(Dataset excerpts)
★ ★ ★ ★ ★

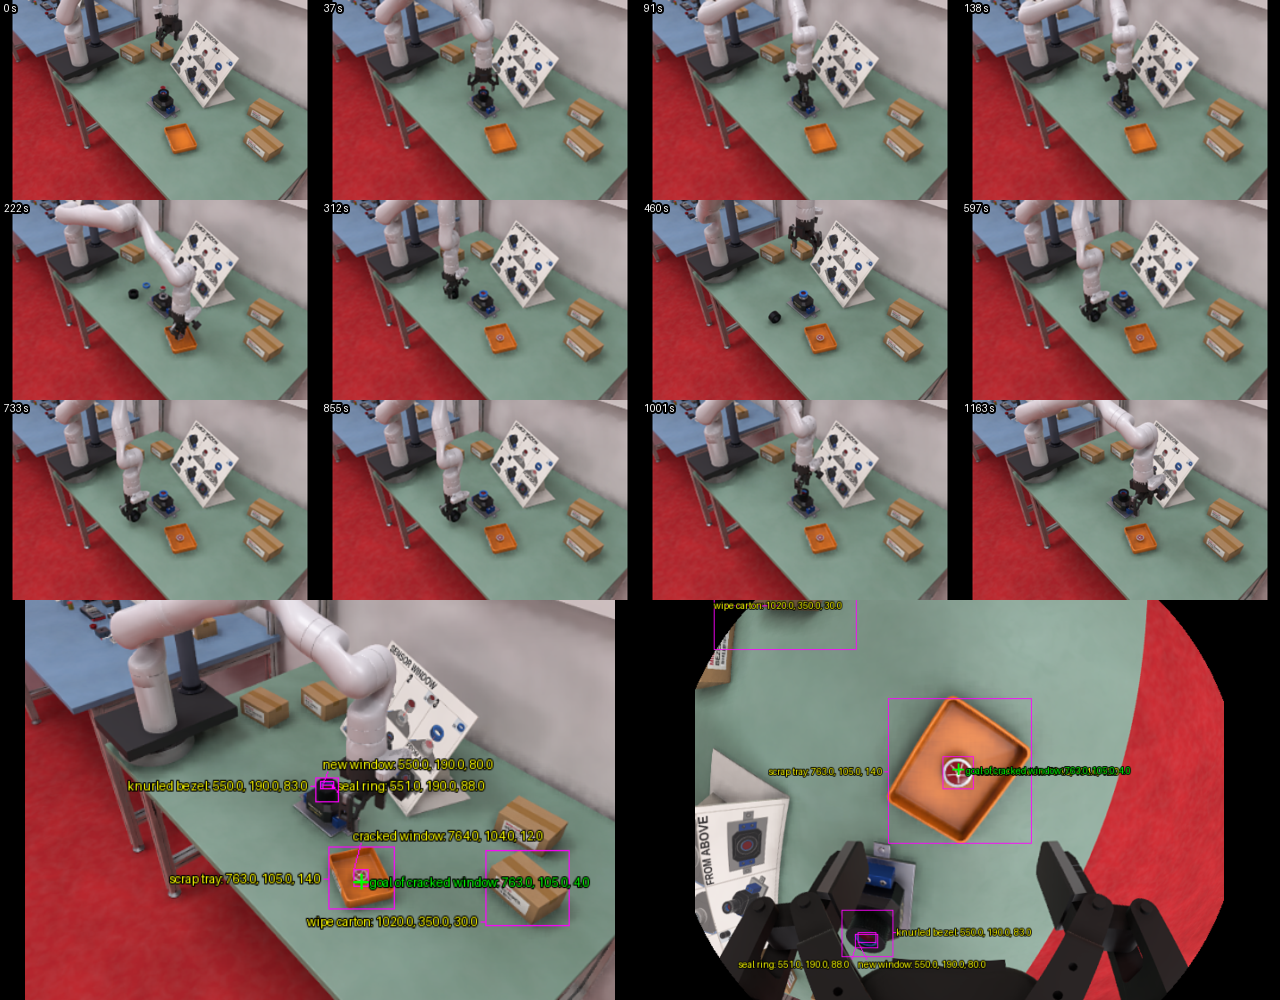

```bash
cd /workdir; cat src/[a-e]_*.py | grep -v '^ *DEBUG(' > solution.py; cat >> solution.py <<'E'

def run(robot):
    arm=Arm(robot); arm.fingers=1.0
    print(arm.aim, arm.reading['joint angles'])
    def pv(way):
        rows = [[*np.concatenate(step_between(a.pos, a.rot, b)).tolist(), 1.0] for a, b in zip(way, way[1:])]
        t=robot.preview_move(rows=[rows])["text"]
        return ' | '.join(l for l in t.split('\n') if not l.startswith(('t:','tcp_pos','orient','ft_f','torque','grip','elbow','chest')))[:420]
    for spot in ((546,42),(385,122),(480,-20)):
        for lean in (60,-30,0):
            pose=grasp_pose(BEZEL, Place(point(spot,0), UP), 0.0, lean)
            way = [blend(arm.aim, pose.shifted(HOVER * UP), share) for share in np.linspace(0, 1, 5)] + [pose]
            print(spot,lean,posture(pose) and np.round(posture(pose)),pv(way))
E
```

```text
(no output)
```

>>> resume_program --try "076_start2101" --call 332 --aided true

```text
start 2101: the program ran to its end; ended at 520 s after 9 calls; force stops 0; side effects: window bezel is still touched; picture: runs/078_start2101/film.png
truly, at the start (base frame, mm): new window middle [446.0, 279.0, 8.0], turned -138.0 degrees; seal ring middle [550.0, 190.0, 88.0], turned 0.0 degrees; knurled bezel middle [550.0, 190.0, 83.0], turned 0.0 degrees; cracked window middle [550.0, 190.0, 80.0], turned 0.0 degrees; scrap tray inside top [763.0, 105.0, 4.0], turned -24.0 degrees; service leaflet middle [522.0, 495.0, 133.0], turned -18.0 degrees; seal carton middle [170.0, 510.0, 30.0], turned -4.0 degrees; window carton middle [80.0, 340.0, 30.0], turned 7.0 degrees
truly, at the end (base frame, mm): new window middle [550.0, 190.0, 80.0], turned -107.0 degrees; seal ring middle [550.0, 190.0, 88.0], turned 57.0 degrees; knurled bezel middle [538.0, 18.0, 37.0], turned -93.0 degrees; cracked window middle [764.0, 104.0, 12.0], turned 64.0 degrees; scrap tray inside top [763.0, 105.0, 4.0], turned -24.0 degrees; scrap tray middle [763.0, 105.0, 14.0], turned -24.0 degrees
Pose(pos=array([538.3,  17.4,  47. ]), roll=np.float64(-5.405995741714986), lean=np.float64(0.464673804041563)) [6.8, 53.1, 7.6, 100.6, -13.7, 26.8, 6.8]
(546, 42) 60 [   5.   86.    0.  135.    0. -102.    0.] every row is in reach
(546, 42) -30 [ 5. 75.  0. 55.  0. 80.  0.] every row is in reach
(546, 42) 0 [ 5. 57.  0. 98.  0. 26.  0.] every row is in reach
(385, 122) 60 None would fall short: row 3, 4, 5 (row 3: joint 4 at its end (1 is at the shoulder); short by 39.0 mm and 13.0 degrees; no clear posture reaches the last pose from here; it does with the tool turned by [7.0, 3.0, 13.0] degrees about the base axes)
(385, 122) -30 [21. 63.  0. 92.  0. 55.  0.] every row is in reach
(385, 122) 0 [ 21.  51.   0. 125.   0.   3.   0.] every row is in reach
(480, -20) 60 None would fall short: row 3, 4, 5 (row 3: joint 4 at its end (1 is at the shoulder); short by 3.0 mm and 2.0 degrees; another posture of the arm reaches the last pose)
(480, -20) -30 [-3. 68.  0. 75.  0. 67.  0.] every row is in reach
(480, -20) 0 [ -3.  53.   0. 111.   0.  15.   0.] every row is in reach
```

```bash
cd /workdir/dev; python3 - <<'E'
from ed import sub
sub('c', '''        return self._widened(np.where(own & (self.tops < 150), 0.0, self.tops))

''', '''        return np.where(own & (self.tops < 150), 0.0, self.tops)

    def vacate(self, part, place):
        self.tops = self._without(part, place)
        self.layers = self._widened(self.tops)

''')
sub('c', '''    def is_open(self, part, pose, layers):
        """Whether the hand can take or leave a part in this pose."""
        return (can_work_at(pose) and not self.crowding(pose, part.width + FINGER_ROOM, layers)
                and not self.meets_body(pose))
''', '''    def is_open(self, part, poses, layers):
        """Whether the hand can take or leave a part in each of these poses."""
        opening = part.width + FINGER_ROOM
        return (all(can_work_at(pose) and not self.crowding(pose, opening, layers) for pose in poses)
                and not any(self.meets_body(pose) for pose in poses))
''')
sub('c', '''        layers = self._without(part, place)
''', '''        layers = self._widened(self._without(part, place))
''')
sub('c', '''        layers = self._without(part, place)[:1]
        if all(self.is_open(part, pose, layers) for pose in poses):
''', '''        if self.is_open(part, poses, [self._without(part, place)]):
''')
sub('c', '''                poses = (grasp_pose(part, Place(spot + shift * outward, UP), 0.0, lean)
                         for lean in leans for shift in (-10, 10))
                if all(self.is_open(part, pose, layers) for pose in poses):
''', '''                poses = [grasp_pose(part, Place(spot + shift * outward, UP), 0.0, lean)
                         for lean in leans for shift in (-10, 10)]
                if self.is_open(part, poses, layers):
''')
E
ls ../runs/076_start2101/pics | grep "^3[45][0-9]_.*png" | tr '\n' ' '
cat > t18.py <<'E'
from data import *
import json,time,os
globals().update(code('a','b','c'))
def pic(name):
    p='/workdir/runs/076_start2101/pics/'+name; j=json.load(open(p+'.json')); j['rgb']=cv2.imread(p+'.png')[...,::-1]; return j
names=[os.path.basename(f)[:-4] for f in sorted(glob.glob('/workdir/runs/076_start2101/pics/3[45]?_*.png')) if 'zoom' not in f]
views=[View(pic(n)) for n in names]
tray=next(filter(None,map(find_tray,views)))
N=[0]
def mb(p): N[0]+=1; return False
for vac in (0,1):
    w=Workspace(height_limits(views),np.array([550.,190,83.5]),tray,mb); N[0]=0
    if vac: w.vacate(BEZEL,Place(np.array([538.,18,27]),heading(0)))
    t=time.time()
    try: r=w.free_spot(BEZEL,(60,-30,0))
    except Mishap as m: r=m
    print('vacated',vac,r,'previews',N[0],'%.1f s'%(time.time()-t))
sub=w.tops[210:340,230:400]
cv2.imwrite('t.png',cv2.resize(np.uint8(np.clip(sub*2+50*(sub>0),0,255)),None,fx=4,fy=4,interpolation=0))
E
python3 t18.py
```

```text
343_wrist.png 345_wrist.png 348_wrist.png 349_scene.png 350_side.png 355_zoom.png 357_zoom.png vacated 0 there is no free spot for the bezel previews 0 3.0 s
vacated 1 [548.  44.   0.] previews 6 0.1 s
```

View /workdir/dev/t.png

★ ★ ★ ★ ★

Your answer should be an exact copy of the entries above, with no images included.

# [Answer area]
```bash
cd /workdir; cat src/[a-e]_*.py | grep -v '^ *DEBUG(' > solution.py; cat >> solution.py <<'E'

def run(robot):
    arm=Arm(robot); arm.fingers=1.0
    print(arm.aim, arm.reading['joint angles'])
    def pv(way):
        rows = [[*np.concatenate(step_between(a.pos, a.rot, b)).tolist(), 1.0] for a, b in zip(way, way[1:])]
        t=robot.preview_move(rows=[rows])["text"]
        return ' | '.join(l for l in t.split('\n') if not l.startswith(('t:','tcp_pos','orient','ft_f','torque','grip','elbow','chest')))[:420]
    for spot in ((546,42),(385,122),(480,-20)):
        for lean in (60,-30,0):
            pose=grasp_pose(BEZEL, Place(point(spot,0), UP), 0.0, lean)
            way = [blend(arm.aim, pose.shifted(HOVER * UP), share) for share in np.linspace(0, 1, 5)] + [pose]
            print(spot,lean,posture(pose) and np.round(posture(pose)),pv(way))
E
```

```text
(no output)
```

>>> resume_program --try "076_start2101" --call 332 --aided true

```text
start 2101: the program ran to its end; ended at 520 s after 9 calls; force stops 0; side effects: window bezel is still touched; picture: runs/078_start2101/film.png
truly, at the start (base frame, mm): new window middle [446.0, 279.0, 8.0], turned -138.0 degrees; seal ring middle [550.0, 190.0, 88.0], turned 0.0 degrees; knurled bezel middle [550.0, 190.0, 83.0], turned 0.0 degrees; cracked window middle [550.0, 190.0, 80.0], turned 0.0 degrees; scrap tray inside top [763.0, 105.0, 4.0], turned -24.0 degrees; service leaflet middle [522.0, 495.0, 133.0], turned -18.0 degrees; seal carton middle [170.0, 510.0, 30.0], turned -4.0 degrees; window carton middle [80.0, 340.0, 30.0], turned 7.0 degrees
truly, at the end (base frame, mm): new window middle [550.0, 190.0, 80.0], turned -107.0 degrees; seal ring middle [550.0, 190.0, 88.0], turned 57.0 degrees; knurled bezel middle [538.0, 18.0, 37.0], turned -93.0 degrees; cracked window middle [764.0, 104.0, 12.0], turned 64.0 degrees; scrap tray inside top [763.0, 105.0, 4.0], turned -24.0 degrees; scrap tray middle [763.0, 105.0, 14.0], turned -24.0 degrees
Pose(pos=array([538.3,  17.4,  47. ]), roll=np.float64(-5.405995741714986), lean=np.float64(0.464673804041563)) [6.8, 53.1, 7.6, 100.6, -13.7, 26.8, 6.8]
(546, 42) 60 [   5.   86.    0.  135.    0. -102.    0.] every row is in reach
(546, 42) -30 [ 5. 75.  0. 55.  0. 80.  0.] every row is in reach
(546, 42) 0 [ 5. 57.  0. 98.  0. 26.  0.] every row is in reach
(385, 122) 60 None would fall short: row 3, 4, 5 (row 3: joint 4 at its end (1 is at the shoulder); short by 39.0 mm and 13.0 degrees; no clear posture reaches the last pose from here; it does with the tool turned by [7.0, 3.0, 13.0] degrees about the base axes)
(385, 122) -30 [21. 63.  0. 92.  0. 55.  0.] every row is in reach
(385, 122) 0 [ 21.  51.   0. 125.   0.   3.   0.] every row is in reach
(480, -20) 60 None would fall short: row 3, 4, 5 (row 3: joint 4 at its end (1 is at the shoulder); short by 3.0 mm and 2.0 degrees; another posture of the arm reaches the last pose)
(480, -20) -30 [-3. 68.  0. 75.  0. 67.  0.] every row is in reach
(480, -20) 0 [ -3.  53.   0. 111.   0.  15.   0.] every row is in reach
```

```bash
cd /workdir/dev; python3 - <<'E'
from ed import sub
sub('c', '''        return self._widened(np.where(own & (self.tops < 150), 0.0, self.tops))

''', '''        return np.where(own & (self.tops < 150), 0.0, self.tops)

    def vacate(self, part, place):
        self.tops = self._without(part, place)
        self.layers = self._widened(self.tops)

''')
sub('c', '''    def is_open(self, part, pose, layers):
        """Whether the hand can take or leave a part in this pose."""
        return (can_work_at(pose) and not self.crowding(pose, part.width + FINGER_ROOM, layers)
                and not self.meets_body(pose))
''', '''    def is_open(self, part, poses, layers):
        """Whether the hand can take or leave a part in each of these poses."""
        opening = part.width + FINGER_ROOM
        return (all(can_work_at(pose) and not self.crowding(pose, opening, layers) for pose in poses)
                and not any(self.meets_body(pose) for pose in poses))
''')
sub('c', '''        layers = self._without(part, place)
''', '''        layers = self._widened(self._without(part, place))
''')
sub('c', '''        layers = self._without(part, place)[:1]
        if all(self.is_open(part, pose, layers) for pose in poses):
''', '''        if self.is_open(part, poses, [self._without(part, place)]):
''')
sub('c', '''                poses = (grasp_pose(part, Place(spot + shift * outward, UP), 0.0, lean)
                         for lean in leans for shift in (-10, 10))
                if all(self.is_open(part, pose, layers) for pose in poses):
''', '''                poses = [grasp_pose(part, Place(spot + shift * outward, UP), 0.0, lean)
                         for lean in leans for shift in (-10, 10)]
                if self.is_open(part, poses, layers):
''')
E
ls ../runs/076_start2101/pics | grep "^3[45][0-9]_.*png" | tr '\n' ' '
cat > t18.py <<'E'
from data import *
import json,time,os
globals().update(code('a','b','c'))
def pic(name):
    p='/workdir/runs/076_start2101/pics/'+name; j=json.load(open(p+'.json')); j['rgb']=cv2.imread(p+'.png')[...,::-1]; return j
names=[os.path.basename(f)[:-4] for f in sorted(glob.glob('/workdir/runs/076_start2101/pics/3[45]?_*.png')) if 'zoom' not in f]
views=[View(pic(n)) for n in names]
tray=next(filter(None,map(find_tray,views)))
N=[0]
def mb(p): N[0]+=1; return False
for vac in (0,1):
    w=Workspace(height_limits(views),np.array([550.,190,83.5]),tray,mb); N[0]=0
    if vac: w.vacate(BEZEL,Place(np.array([538.,18,27]),heading(0)))
    t=time.time()
    try: r=w.free_spot(BEZEL,(60,-30,0))
    except Mishap as m: r=m
    print('vacated',vac,r,'previews',N[0],'%.1f s'%(time.time()-t))
sub=w.tops[210:340,230:400]
cv2.imwrite('t.png',cv2.resize(np.uint8(np.clip(sub*2+50*(sub>0),0,255)),None,fx=4,fy=4,interpolation=0))
E
python3 t18.py
```

```text
343_wrist.png 345_wrist.png 348_wrist.png 349_scene.png 350_side.png 355_zoom.png 357_zoom.png vacated 0 there is no free spot for the bezel previews 0 3.0 s
vacated 1 [548.  44.   0.] previews 6 0.1 s
```

View /workdir/dev/t.png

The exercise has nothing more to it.